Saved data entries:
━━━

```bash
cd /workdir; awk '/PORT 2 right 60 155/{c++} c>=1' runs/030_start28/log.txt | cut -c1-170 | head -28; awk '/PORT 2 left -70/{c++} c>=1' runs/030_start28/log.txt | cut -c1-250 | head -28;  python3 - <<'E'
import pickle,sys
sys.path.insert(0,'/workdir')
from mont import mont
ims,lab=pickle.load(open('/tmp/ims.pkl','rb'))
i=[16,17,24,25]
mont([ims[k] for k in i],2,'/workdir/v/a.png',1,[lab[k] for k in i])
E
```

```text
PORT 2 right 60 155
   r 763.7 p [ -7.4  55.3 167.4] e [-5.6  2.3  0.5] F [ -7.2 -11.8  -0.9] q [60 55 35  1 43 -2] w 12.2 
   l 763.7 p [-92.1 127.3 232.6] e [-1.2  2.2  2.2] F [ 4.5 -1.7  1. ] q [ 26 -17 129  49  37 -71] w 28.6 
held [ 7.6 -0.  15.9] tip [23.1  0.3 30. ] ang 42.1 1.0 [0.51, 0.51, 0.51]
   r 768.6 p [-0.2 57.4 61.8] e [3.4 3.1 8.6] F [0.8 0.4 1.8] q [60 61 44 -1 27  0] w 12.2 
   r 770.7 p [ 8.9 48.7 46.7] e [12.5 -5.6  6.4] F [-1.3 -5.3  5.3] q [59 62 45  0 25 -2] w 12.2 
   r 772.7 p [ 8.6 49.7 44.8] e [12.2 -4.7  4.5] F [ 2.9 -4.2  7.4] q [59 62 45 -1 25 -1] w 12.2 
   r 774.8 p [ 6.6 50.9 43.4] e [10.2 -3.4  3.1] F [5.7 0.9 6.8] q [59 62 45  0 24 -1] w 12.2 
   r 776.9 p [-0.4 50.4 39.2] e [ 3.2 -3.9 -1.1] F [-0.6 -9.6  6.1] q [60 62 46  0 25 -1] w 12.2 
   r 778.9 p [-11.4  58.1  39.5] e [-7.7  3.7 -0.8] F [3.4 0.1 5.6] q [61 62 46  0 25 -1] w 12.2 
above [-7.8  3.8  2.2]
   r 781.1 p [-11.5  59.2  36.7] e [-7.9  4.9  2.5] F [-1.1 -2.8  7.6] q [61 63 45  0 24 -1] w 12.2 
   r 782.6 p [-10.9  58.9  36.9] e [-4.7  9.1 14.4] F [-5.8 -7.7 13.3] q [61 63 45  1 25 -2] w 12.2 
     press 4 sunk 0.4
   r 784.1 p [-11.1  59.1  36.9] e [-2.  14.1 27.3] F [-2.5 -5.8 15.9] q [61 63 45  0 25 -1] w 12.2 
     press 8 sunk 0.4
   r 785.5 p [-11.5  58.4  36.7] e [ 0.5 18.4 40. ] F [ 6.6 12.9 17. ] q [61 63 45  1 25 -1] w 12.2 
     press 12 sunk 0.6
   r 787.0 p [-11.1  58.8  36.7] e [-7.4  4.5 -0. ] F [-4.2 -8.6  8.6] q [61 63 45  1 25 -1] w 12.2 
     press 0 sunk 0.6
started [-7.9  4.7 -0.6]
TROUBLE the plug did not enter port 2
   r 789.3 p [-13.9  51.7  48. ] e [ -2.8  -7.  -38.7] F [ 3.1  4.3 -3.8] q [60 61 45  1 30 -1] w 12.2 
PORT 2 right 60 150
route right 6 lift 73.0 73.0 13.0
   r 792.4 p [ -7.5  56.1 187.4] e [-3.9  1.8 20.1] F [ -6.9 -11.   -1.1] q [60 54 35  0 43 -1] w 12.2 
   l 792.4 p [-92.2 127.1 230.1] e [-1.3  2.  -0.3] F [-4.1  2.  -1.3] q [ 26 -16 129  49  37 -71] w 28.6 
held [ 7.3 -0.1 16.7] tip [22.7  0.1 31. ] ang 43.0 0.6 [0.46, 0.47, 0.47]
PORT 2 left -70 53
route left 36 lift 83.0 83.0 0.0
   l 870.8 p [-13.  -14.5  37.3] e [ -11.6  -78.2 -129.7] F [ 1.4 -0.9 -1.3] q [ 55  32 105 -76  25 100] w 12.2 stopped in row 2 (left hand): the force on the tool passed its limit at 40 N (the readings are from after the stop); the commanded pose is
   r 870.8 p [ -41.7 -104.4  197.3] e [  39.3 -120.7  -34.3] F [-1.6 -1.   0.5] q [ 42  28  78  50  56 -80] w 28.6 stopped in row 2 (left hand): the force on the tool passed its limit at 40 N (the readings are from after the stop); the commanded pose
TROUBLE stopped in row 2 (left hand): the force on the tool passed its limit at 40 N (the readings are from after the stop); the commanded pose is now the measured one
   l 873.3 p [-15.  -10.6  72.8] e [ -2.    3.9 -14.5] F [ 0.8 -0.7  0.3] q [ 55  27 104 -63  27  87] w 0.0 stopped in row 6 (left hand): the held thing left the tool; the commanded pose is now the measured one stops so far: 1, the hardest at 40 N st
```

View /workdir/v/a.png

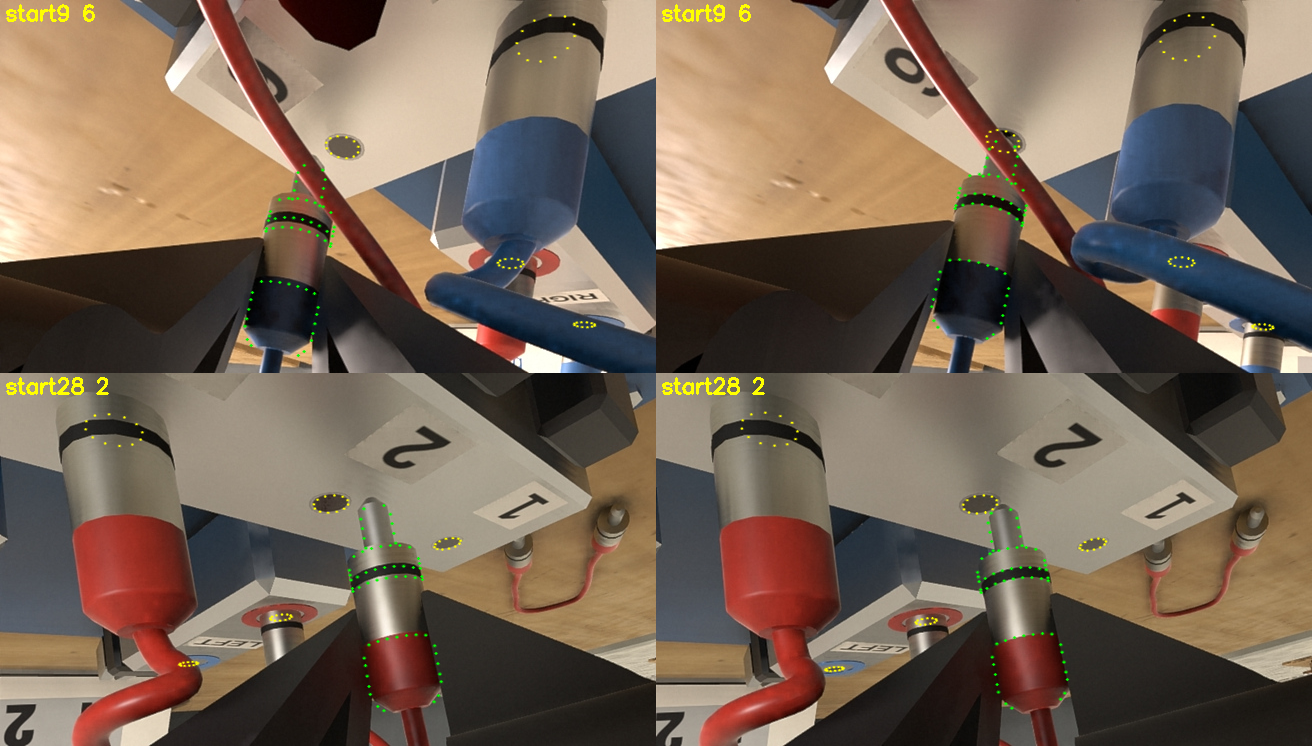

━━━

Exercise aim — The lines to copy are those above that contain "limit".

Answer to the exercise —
   l 870.8 p [-13.  -14.5  37.3] e [ -11.6  -78.2 -129.7] F [ 1.4 -0.9 -1.3] q [ 55  32 105 -76  25 100] w 12.2 stopped in row 2 (left hand): the force on the tool passed its limit at 40 N (the readings are from after the stop); the commanded pose is
   r 870.8 p [ -41.7 -104.4  197.3] e [  39.3 -120.7  -34.3] F [-1.6 -1.   0.5] q [ 42  28  78  50  56 -80] w 28.6 stopped in row 2 (left hand): the force on the tool passed its limit at 40 N (the readings are from after the stop); the commanded pose
TROUBLE stopped in row 2 (left hand): the force on the tool passed its limit at 40 N (the readings are from after the stop); the commanded pose is now the measured one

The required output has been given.